Wearable Technology: Protecting the Future in Electronic Developments
"Wearable" – a term that was predominantly associated with the clothing industry is now trending for a whole new reason. Harnessing the electronic functions used in everyday life and incorporating them into devices and accessories that can comfortably be worn on the body, is leading us into the era of #wearables, #wearabletech.
Everyone is talking about wearable technology and with such a wide scope of applications and products the industry is expected to see another large growth in 2015. In fact, for 2014, the wearables market was forecast to be worth over £300m within the UK market; the second highest prediction in Europe after Germany. The developments are continuing at a rapid rate too, with predictions such as this one by Gartner, that by as soon as 2017, 30% of wearable devices will be completely unobtrusive to the eye.
In all types of use, the technology is designed to make us more efficient; in business, the ongoing development of smart watches for example, will allow multi-tasking, process tracking and increased involvement during travel and when on the move. In our personal lives, devices such as health bands and fitness trackers will help us to understand our everyday activities better in order to improve our health. There are also a number of new developments taking place, showing the use of wearable technology in different industries. For example, within the fashion industry companies such as CuteCircuit are designing interactive clothing where the colour or design can be controlled via smart phone apps or twitter feeds. Utilising such technology within clothing has also expanded further into high visibility or safety accessories by companies such as Visijax.
Analysis and research are also key factors within the wearable technologies industry. In sport, there are seemingly endless possibilities to analyse and improve one’s game. Whether it be via the use of Google Glass to aid performance within the sport, navigate a route and send a message during training or by the use of many other sensor based devices that can analyse technique, speed or posture for example; wearable technology provides the opportunity to develop and improve at a much faster rate. In the medical industry the ability to analyse and treat patients using wearable technology is also offering new avenues of research and is extending into ingestible devices. It is clear that the applications that can develop within this field are seemingly endless.
The technologies that such wearable devices are utilising are already common place, however and are being adapted for their use in new applications. For example, the devices usually have to connect to a smart phone or computer in order to relay information or data. As a result, the wearable devices may have wireless or Bluetooth connectivity or as with navigation devices, may incorporate GPS. In addition, a number of applications for wearable technology may use sensors to detect a specific change (which is dependent on the nature of the sensor) and provide an output which again may be transferred to a separate receiver.
Alongside the challenge of actually designing a functioning device, the challenge that wearable technology poses is the nature in which this technology will be used and primarily, the environments that the device may be used in. For instance, a temperature sensor on a static device will have to withstand the temperatures within that environment and any thermal shock or cycling that may take place. A temperature sensor in a wearable device has the added consideration of physical interactions; the device will be moved, worn, may see impact, may be flexed and potentially exposed to a number of additional elements, such as water or chemicals, for example. It is therefore imperative that these devices are protected accordingly to ensure reliable performance when utilised in their end-use environments.

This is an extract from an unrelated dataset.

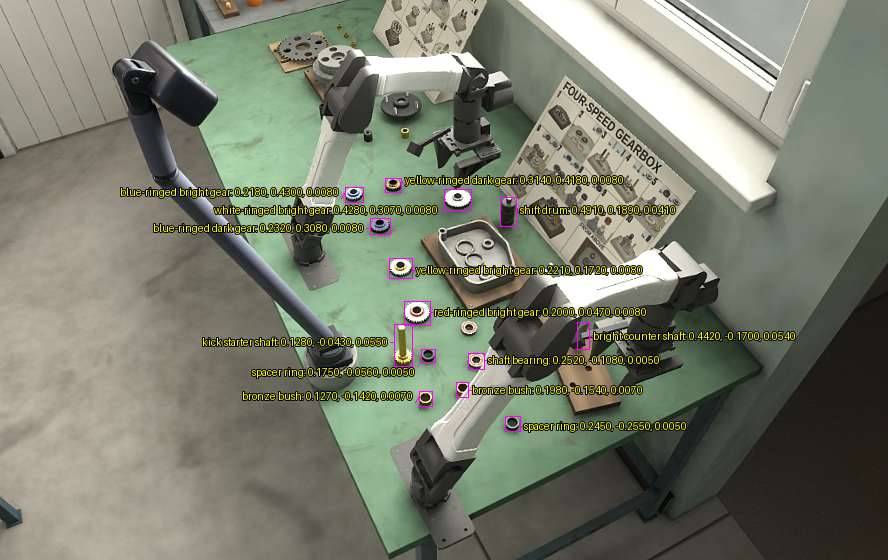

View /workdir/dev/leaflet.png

Protection can be provided in the form of encapsulation resins or conformal coatings, for example. The variety of potential applications can also generate another challenge in selecting the most suitable protection compound. As we have already concluded, the wearable device is likely to use some form of connectivity, whether it be direct to another device or system or via a sensor to record changes in information gathered. This connection to other devices will operate via radio waves and therefore any protection compound used, must allow RF signals to be transmitted without any interference. In connection with this requirement the environmental conditions and general use of the device must be considered in order to produce a full picture of its working life.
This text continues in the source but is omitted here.